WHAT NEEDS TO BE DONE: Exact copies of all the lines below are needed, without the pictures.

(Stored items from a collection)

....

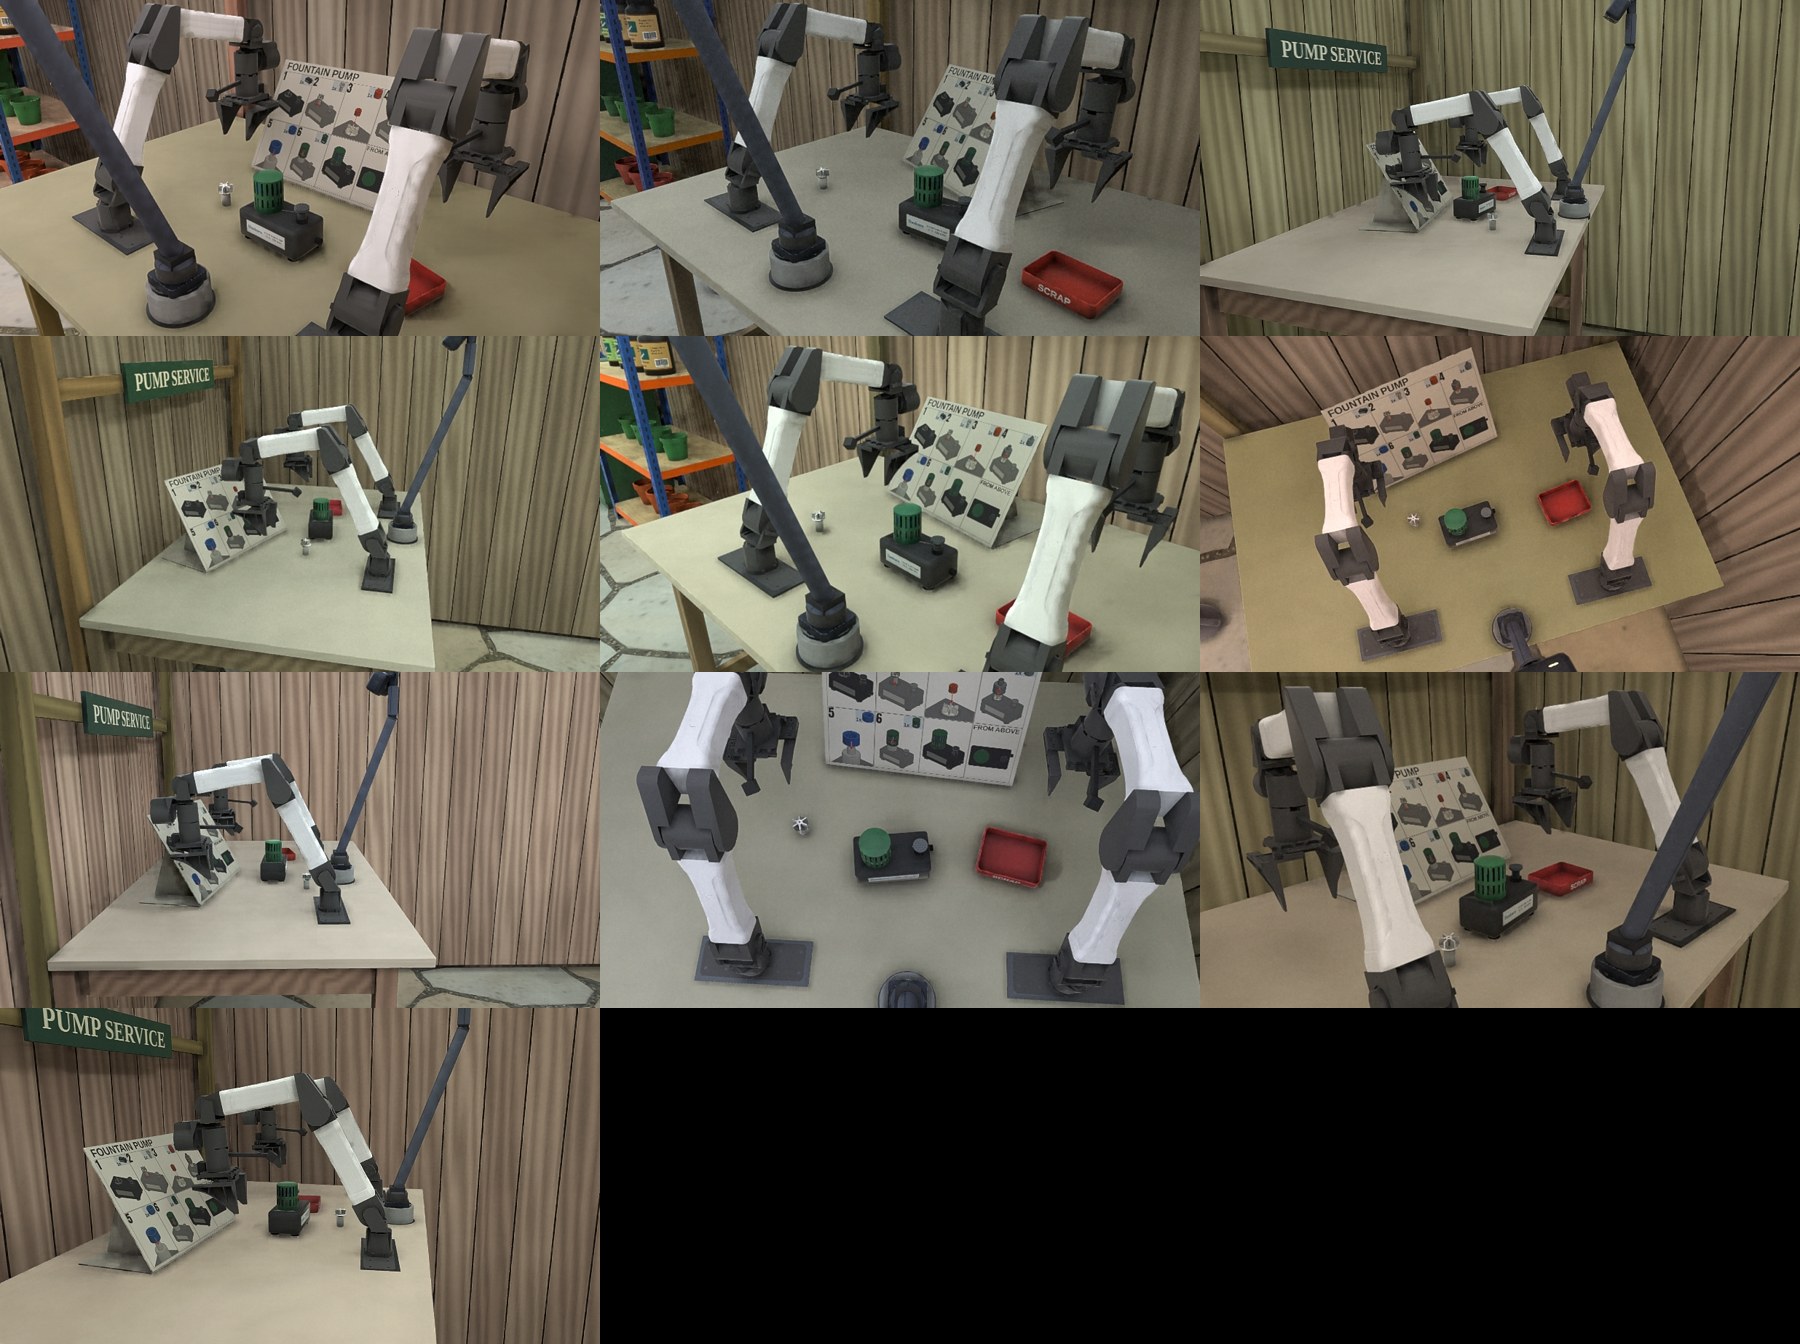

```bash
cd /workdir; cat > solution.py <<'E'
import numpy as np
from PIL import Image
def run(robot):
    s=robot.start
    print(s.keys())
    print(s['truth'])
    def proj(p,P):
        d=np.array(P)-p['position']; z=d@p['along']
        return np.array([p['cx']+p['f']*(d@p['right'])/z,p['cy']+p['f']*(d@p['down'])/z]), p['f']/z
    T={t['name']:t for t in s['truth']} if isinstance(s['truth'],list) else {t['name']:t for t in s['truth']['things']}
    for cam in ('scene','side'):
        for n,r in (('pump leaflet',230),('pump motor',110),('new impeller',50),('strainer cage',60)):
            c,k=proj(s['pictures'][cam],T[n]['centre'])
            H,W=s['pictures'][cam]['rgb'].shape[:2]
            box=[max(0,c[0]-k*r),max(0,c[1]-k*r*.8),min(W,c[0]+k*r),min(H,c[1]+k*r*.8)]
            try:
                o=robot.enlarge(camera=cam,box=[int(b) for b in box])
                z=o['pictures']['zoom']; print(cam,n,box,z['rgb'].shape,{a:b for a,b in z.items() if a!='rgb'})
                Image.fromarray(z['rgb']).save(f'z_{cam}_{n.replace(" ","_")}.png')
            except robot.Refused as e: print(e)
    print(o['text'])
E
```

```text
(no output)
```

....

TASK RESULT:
```bash
cd /workdir; cat > solution.py <<'E'
import numpy as np
from PIL import Image
def run(robot):
    s=robot.start
    print(s.keys())
    print(s['truth'])
    def proj(p,P):
        d=np.array(P)-p['position']; z=d@p['along']
        return np.array([p['cx']+p['f']*(d@p['right'])/z,p['cy']+p['f']*(d@p['down'])/z]), p['f']/z
    T={t['name']:t for t in s['truth']} if isinstance(s['truth'],list) else {t['name']:t for t in s['truth']['things']}
    for cam in ('scene','side'):
        for n,r in (('pump leaflet',230),('pump motor',110),('new impeller',50),('strainer cage',60)):
            c,k=proj(s['pictures'][cam],T[n]['centre'])
            H,W=s['pictures'][cam]['rgb'].shape[:2]
            box=[max(0,c[0]-k*r),max(0,c[1]-k*r*.8),min(W,c[0]+k*r),min(H,c[1]+k*r*.8)]
            try:
                o=robot.enlarge(camera=cam,box=[int(b) for b in box])
                z=o['pictures']['zoom']; print(cam,n,box,z['rgb'].shape,{a:b for a,b in z.items() if a!='rgb'})
                Image.fromarray(z['rgb']).save(f'z_{cam}_{n.replace(" ","_")}.png')
            except robot.Refused as e: print(e)
    print(o['text'])
E
```

```text
(no output)
```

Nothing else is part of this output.